Cool stuff: Different Work | Your Big Adventure | The Fish Pond
Your team needs some kind of protection. If you’re on A Big Adventure you need a support structure. Projects create change. Change makes waves through the organization. And change creates stress for people. Your project is a temporary structure within the host organization.
A tent is the fantastic metaphor for the temporary structure that tries to maintain the resilience in your project. And yes, this is part of the “change/project management strategy focused on culture and using an adventure travel metaphor”. Yes. I know!
Think about it as a hospital tent set up in a field. It allows the doctors to perform surgery isolated from what happens around them. It provides focus and shelter. It’s not a fortress. The walls are thin and allow for surrounding noises to enter. It’s put up when needed and taken away when it has served its purpose.
In this exercise you discuss with the group how their ideal tent would look like.
What kind of material? What information can get out, or what information should stay in the tent? How do you make sure you can get along on a small confined space for a period of time?
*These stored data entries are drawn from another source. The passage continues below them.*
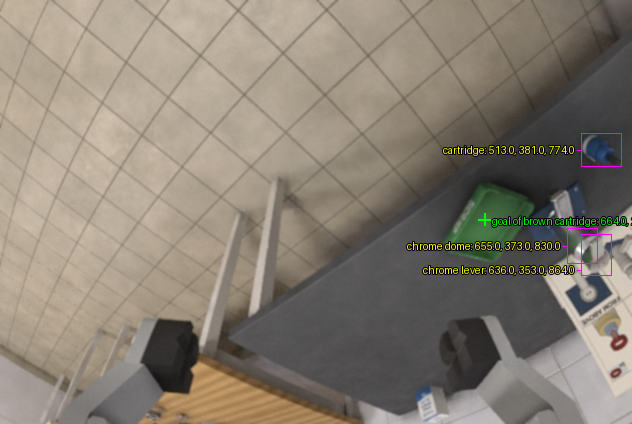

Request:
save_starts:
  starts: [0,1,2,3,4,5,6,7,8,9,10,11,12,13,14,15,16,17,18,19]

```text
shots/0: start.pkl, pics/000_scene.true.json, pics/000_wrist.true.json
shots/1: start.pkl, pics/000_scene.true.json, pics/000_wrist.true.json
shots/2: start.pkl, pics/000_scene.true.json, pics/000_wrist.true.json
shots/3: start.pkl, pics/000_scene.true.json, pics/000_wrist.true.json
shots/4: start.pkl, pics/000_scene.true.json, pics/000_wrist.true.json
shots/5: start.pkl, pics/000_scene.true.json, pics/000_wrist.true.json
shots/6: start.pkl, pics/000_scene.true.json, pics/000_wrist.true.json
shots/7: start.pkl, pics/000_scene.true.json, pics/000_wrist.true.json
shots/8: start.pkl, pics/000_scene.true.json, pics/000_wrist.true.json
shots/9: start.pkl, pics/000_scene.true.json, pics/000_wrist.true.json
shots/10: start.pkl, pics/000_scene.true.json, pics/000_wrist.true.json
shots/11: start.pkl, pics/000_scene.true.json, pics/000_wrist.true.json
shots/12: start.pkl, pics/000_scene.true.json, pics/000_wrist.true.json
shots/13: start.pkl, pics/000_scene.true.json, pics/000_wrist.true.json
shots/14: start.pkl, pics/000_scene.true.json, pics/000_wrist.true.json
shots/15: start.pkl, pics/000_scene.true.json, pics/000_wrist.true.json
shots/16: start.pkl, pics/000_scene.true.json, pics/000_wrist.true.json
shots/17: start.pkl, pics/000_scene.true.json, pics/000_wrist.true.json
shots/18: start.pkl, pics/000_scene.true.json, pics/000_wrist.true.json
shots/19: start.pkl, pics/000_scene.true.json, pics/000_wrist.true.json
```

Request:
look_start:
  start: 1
This is a drawing and discussion exercise and is part of The Gathering. Kind of like the Vehicle exercise or What Does Your Swing Look Like?
This is a visual representation of the metaphor.

Comfort Zone.
Everybody has a comfort zone. A particular environment in which they feel save and … uhm … comfortable.
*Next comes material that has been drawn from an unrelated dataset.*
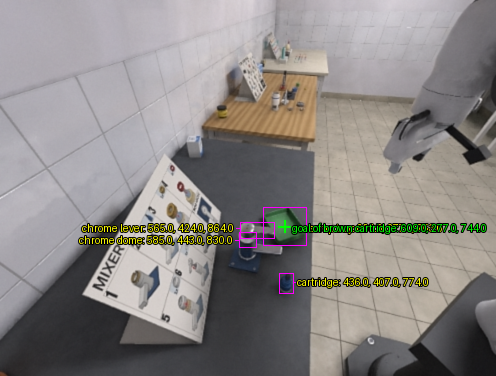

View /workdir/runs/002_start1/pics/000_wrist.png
As perfectly described by Havi Brooks: “The more safety you have, the easier it is to mess around, take risks, play with being king or queen of your world.”
This sounds like a paradox. By staying in your comfort zone, by operating from a safe structure, you’ll feel more secure to take risks. But on your own conditions. Operating from within your own context.
How does your comfort zone look like?
You can ask for examples. Or use these posts for inspiration.
In / Out.
What kind of information or stuff do you need to get into the tent to do your job, and what do you want to keep outside? Sun provides warmth in the tent, but the tent should keep the rain outside. Wow! Metaphor!
If everybody has access to the right and real information, better and faster decisions would be made. So all information should be public. But throwing all our stuff into the open also has a drawback.
Transparency makes sure people’s behavior will be noted around the globe. Although with a good reputation a lot is to gain, having a bad rep puts a lot at stake. So people will play things save. When stress is on the system, when changes occur and resilience is required, transparency leads to mediated information flow and “playing-it-safe” behavior.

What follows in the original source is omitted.